Open gmftbyGMFTBY opened 1 year ago

gmftbyGMFTBY commented 1 year ago

Hello, thank you for your wonderful work!

After carefully analyzing the token-level unlikelihood training loss, I think the batch-version unlikelihood training loss is different from the one defined in the paper.

In your paper, the negative candidates should be the context of the current token: unlikelyhood

But in your code, I notice that you simply flat all the tokens in a batch (may consist of N samples): https://github.com/facebookresearch/unlikelihood_training/blob/main/custom/candidate_penalty_ce_loss.py#L55

If the batch size if 1, the code is consistent with the definition in the paper. But if the batch size is larger than 1, the negative candidate of the sample, for example, the sample i>0, its negative candidates not only contains the previous tokens in sample i but also contains all the tokens in previous samples j<=i. Thus, in this case, the negative candidates are much larger.

Am I right? Looking forward to your response.

Sincerely.

Tian Lan

ashutoshbsathe commented 1 year ago

This observation is correct. The model is using a lot more negative tokens than it should be. Fixing the issue to only include negative candidates from the ith sample gives fairly modest improvements in my experience. I tried using (token level) unlikelihood objective on sequence length 256 on WikiText-103 with batch size 256 for 40k steps.

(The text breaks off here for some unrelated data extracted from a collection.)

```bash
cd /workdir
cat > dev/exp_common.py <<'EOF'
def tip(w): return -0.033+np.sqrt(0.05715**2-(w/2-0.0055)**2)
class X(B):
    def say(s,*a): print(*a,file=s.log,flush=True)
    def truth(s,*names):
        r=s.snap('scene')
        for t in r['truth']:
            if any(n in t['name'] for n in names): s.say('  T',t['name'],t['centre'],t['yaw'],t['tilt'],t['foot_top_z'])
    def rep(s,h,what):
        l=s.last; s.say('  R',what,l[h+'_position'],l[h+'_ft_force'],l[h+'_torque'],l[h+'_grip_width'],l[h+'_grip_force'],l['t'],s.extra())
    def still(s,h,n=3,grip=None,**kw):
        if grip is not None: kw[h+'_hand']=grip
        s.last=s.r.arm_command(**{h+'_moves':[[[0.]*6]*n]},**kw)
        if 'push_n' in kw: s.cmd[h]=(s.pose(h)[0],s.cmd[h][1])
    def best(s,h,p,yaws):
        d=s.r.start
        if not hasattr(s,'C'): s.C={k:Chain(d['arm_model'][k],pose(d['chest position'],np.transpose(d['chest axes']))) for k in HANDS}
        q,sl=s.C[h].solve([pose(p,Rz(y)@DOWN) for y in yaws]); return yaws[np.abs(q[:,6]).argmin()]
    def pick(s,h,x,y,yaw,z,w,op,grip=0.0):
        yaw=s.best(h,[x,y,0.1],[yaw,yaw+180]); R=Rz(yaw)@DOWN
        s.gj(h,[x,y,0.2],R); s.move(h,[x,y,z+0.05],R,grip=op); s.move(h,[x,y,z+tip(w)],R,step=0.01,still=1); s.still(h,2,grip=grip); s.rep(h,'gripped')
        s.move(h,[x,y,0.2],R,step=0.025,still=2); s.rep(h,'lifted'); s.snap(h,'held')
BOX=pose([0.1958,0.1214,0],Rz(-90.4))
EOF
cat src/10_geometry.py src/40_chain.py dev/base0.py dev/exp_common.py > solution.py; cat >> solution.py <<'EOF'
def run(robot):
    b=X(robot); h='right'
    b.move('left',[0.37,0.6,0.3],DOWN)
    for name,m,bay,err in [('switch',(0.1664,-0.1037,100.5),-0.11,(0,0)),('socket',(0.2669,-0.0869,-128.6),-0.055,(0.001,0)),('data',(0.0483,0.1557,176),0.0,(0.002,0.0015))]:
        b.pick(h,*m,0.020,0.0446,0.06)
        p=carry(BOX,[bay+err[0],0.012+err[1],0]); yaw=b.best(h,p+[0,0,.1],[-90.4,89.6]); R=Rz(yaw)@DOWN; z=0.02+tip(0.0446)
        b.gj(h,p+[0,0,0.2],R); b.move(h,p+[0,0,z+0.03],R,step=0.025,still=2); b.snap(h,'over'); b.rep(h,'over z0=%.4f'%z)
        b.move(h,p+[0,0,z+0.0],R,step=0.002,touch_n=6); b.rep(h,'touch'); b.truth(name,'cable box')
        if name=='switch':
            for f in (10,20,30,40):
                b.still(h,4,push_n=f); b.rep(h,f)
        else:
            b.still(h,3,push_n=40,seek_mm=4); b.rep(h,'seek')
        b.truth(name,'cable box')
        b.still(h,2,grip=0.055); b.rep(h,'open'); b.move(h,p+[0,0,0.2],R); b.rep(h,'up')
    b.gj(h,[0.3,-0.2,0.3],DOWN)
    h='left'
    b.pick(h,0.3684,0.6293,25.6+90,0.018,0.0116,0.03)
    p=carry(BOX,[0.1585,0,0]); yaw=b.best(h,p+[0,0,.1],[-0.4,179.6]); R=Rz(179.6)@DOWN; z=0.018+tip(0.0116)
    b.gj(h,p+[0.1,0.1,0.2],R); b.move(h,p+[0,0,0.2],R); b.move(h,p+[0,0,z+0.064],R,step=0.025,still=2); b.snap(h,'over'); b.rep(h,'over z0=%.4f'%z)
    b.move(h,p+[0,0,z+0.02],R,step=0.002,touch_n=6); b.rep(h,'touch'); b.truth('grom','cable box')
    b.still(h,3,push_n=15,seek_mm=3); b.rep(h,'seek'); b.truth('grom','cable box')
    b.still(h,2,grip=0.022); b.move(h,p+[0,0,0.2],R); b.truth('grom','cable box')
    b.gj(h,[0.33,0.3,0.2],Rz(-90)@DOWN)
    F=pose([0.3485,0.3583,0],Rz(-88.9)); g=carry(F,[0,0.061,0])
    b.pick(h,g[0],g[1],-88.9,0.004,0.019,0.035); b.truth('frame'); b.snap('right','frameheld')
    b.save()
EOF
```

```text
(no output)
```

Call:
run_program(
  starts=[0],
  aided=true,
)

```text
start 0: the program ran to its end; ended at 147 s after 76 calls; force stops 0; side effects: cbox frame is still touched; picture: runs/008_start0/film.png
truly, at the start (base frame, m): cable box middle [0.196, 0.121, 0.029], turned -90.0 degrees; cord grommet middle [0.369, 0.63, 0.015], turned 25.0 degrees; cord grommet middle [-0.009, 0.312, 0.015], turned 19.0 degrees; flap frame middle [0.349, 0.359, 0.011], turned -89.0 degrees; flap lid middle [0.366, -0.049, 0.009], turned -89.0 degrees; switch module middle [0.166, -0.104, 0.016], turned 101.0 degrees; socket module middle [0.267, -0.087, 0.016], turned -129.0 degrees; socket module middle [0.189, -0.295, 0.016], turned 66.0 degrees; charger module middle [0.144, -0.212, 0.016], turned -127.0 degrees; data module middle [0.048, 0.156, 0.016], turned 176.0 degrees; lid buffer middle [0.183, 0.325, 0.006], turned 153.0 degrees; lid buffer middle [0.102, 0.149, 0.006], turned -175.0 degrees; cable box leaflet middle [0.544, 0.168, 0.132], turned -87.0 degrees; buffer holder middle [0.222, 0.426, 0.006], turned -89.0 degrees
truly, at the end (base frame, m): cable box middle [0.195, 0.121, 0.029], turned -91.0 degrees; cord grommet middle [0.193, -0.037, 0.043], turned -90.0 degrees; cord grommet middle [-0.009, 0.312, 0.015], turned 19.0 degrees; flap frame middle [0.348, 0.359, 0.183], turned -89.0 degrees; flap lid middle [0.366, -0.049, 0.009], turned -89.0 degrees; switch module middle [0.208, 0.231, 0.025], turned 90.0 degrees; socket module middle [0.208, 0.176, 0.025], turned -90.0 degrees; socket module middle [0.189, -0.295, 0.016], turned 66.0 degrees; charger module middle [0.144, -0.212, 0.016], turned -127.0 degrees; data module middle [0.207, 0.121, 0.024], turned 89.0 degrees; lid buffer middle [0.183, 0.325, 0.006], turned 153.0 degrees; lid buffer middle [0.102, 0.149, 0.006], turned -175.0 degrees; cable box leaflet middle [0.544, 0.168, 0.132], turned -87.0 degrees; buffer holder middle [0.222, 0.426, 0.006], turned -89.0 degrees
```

To study text quality, I sample a prefix of length 32 from the test set and then generate the continuation with up to 128 tokens.

Model ppl ($\downarrow$) seq-rep-4 ($\downarrow$) uniq ($\uparrow$) mauve ($\uparrow$)
MLE 18.87 0.554 11.5k 0.956
UL (repo) 19.76 0.216 15.4k 0.988
UL (corrected) 19.35 0.406 13.7k 0.961
Human (from paper) - 0.005 18.9k 1.000

Interestingly, using a lesser number of negatives resulted in perplexity better than the repo version. The paper doesn't really go in-depth on perplexity either so I'm not sure which method (repo or corrected) is better. I think it is still worth using the objective but the gains in generation quality may not be as high as you might expect.